11. En se déterminant ainsi, par des motifs qui ne mettent pas la Cour de cassation en mesure de s'assurer que M. [H] était expressément et personnellement habilité à la consultation d'un logiciel de rapprochement quand il a rédigé le procès-verbal du 5 mai 2022, la chambre de l'instruction, à qui il appartenait le cas échéant d'ordonner un supplément d'information aux fins de vérifier la réalité de cette habilitation, n'a pas justifié sa décision.
12. La cassation est par conséquent encourue de ce chef.

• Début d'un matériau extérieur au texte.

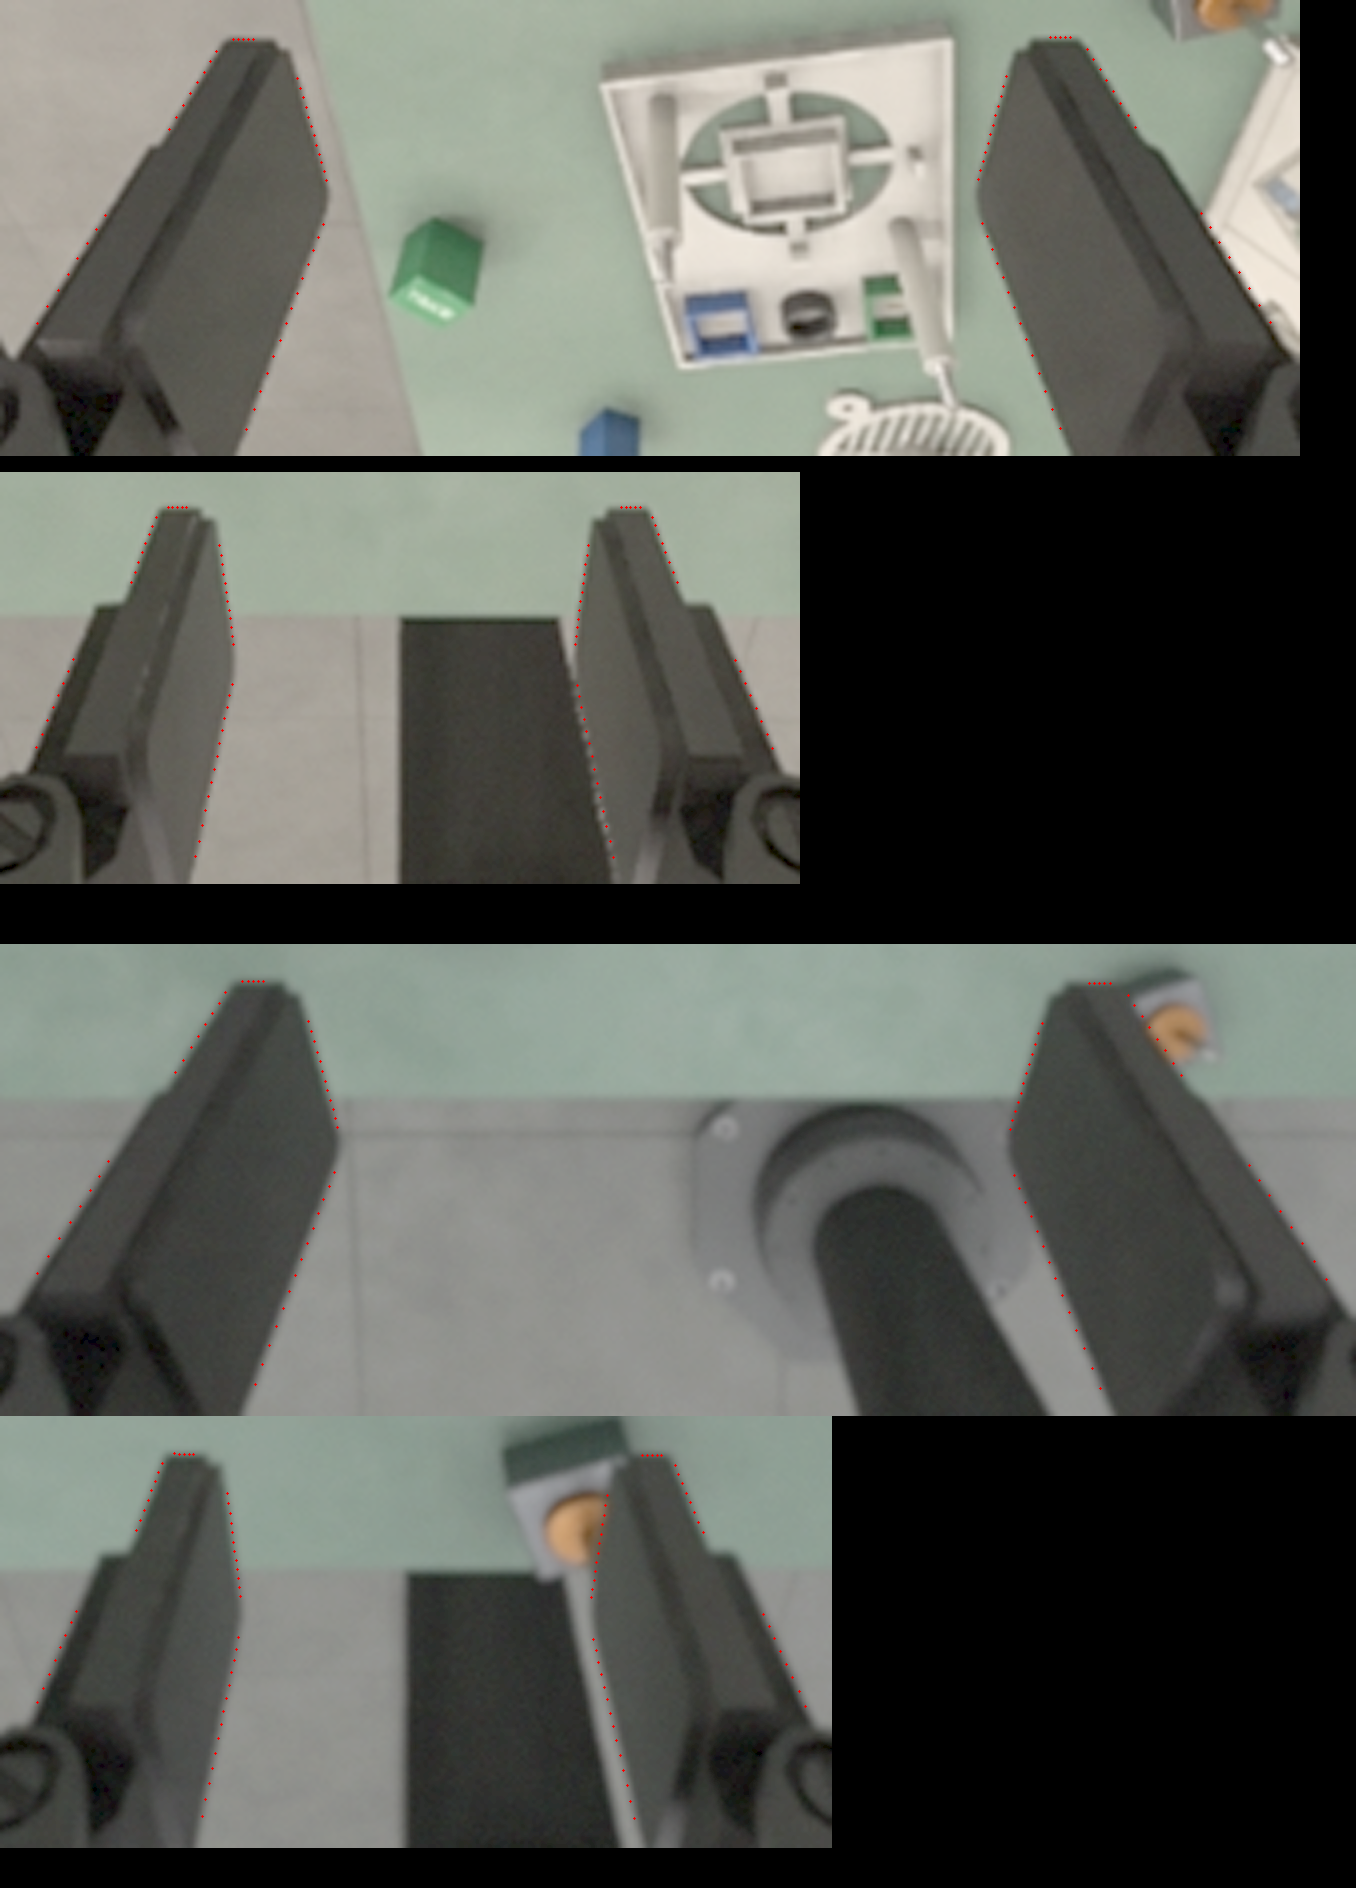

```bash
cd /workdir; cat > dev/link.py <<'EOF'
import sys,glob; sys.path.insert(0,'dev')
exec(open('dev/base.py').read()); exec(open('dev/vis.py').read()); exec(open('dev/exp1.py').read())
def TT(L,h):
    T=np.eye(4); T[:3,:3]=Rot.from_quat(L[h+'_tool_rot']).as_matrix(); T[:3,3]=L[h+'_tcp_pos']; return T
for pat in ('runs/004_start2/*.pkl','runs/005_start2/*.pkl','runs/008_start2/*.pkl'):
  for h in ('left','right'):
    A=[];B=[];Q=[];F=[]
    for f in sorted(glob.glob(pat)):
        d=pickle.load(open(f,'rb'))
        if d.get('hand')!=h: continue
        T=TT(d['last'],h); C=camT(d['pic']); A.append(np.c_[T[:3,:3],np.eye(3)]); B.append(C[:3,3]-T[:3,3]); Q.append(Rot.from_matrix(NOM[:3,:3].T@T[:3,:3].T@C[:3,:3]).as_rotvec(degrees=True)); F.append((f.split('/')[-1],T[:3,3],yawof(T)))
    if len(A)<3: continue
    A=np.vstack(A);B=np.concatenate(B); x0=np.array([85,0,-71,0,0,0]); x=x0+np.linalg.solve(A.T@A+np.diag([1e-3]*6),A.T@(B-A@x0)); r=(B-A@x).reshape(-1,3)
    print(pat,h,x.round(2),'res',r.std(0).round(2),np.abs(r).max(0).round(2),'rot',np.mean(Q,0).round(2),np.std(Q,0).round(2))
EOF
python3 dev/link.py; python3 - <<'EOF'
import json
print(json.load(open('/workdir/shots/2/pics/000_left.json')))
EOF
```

Portée et conséquences de la cassation
13. La cassation à intervenir ne concerne que les dispositions ayant rejeté la demande d'annulation des pièces relatives à l'usage du logiciel de rapprochement judiciaire ATRT. Les autres dispositions seront donc maintenues.
PAR CES MOTIFS, la Cour :
CASSE et ANNULE l'arrêt susvisé de la chambre de l'instruction de la cour d'appel de Nîmes, en date du 11 juin 2024, mais en ses seules dispositions ayant rejeté la demande d'annulation des pièces relatives à l'usage du logiciel de rapprochement judiciaire ATRT, toutes autres dispositions étant expressément maintenues ;
Et pour qu'il soit à nouveau jugé, conformément à la loi, dans les limites de la cassation ainsi prononcée,
RENVOIE la cause et les parties devant la chambre de l'instruction de la cour d'appel de Montpellier, à ce désignée par délibération spéciale prise en chambre du conseil ;
ORDONNE l'impression du présent arrêt, sa transcription sur les registres du greffe de la chambre de l'instruction de la cour d'appel de Nîmes et sa mention en marge ou à la suite de l'arrêt partiellement annulé ;
Ainsi fait et jugé par la Cour de cassation, chambre criminelle, et prononcé par le président en son audience publique du premier avril deux mille vingt-cinq.